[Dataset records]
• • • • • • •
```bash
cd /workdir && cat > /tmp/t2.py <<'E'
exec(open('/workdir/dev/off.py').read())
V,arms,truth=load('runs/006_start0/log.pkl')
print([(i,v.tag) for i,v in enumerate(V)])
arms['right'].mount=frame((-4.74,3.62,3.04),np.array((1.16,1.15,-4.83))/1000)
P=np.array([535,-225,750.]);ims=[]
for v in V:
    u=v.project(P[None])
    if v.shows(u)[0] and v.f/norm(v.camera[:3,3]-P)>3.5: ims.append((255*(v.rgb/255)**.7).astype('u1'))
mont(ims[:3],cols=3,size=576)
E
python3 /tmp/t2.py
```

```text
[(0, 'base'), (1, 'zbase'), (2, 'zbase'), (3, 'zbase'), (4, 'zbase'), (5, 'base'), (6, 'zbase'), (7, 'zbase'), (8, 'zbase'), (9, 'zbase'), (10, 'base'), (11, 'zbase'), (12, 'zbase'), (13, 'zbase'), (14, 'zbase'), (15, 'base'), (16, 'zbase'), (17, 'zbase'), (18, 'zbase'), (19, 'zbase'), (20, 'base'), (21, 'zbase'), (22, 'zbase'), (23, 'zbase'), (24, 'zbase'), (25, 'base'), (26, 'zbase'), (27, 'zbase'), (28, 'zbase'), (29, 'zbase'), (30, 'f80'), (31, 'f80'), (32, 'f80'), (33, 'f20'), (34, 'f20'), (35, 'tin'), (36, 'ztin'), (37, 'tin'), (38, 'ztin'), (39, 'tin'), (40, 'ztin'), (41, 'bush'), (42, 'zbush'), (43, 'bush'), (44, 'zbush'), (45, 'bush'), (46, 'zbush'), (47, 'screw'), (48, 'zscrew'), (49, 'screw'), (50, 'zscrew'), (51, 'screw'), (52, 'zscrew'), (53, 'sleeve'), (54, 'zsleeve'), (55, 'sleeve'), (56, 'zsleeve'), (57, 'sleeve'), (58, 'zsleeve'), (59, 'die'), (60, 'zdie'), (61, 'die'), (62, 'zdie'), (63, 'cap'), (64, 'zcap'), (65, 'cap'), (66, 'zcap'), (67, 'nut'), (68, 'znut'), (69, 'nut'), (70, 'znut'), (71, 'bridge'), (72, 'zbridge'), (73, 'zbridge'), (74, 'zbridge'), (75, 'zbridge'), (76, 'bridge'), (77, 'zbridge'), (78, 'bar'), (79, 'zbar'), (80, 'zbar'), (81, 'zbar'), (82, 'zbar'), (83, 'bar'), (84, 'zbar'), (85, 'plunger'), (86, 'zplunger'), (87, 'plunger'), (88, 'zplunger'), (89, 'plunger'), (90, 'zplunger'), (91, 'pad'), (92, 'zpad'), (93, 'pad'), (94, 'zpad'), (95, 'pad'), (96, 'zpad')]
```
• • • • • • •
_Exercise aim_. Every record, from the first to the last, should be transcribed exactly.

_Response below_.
```bash
cd /workdir && cat > /tmp/t2.py <<'E'
exec(open('/workdir/dev/off.py').read())
V,arms,truth=load('runs/006_start0/log.pkl')
print([(i,v.tag) for i,v in enumerate(V)])
arms['right'].mount=frame((-4.74,3.62,3.04),np.array((1.16,1.15,-4.83))/1000)
P=np.array([535,-225,750.]);ims=[]
for v in V:
    u=v.project(P[None])
    if v.shows(u)[0] and v.f/norm(v.camera[:3,3]-P)>3.5: ims.append((255*(v.rgb/255)**.7).astype('u1'))
mont(ims[:3],cols=3,size=576)
E
python3 /tmp/t2.py
```

```text
[(0, 'base'), (1, 'zbase'), (2, 'zbase'), (3, 'zbase'), (4, 'zbase'), (5, 'base'), (6, 'zbase'), (7, 'zbase'), (8, 'zbase'), (9, 'zbase'), (10, 'base'), (11, 'zbase'), (12, 'zbase'), (13, 'zbase'), (14, 'zbase'), (15, 'base'), (16, 'zbase'), (17, 'zbase'), (18, 'zbase'), (19, 'zbase'), (20, 'base'), (21, 'zbase'), (22, 'zbase'), (23, 'zbase'), (24, 'zbase'), (25, 'base'), (26, 'zbase'), (27, 'zbase'), (28, 'zbase'), (29, 'zbase'), (30, 'f80'), (31, 'f80'), (32, 'f80'), (33, 'f20'), (34, 'f20'), (35, 'tin'), (36, 'ztin'), (37, 'tin'), (38, 'ztin'), (39, 'tin'), (40, 'ztin'), (41, 'bush'), (42, 'zbush'), (43, 'bush'), (44, 'zbush'), (45, 'bush'), (46, 'zbush'), (47, 'screw'), (48, 'zscrew'), (49, 'screw'), (50, 'zscrew'), (51, 'screw'), (52, 'zscrew'), (53, 'sleeve'), (54, 'zsleeve'), (55, 'sleeve'), (56, 'zsleeve'), (57, 'sleeve'), (58, 'zsleeve'), (59, 'die'), (60, 'zdie'), (61, 'die'), (62, 'zdie'), (63, 'cap'), (64, 'zcap'), (65, 'cap'), (66, 'zcap'), (67, 'nut'), (68, 'znut'), (69, 'nut'), (70, 'znut'), (71, 'bridge'), (72, 'zbridge'), (73, 'zbridge'), (74, 'zbridge'), (75, 'zbridge'), (76, 'bridge'), (77, 'zbridge'), (78, 'bar'), (79, 'zbar'), (80, 'zbar'), (81, 'zbar'), (82, 'zbar'), (83, 'bar'), (84, 'zbar'), (85, 'plunger'), (86, 'zplunger'), (87, 'plunger'), (88, 'zplunger'), (89, 'plunger'), (90, 'zplunger'), (91, 'pad'), (92, 'zpad'), (93, 'pad'), (94, 'zpad'), (95, 'pad'), (96, 'zpad')]
```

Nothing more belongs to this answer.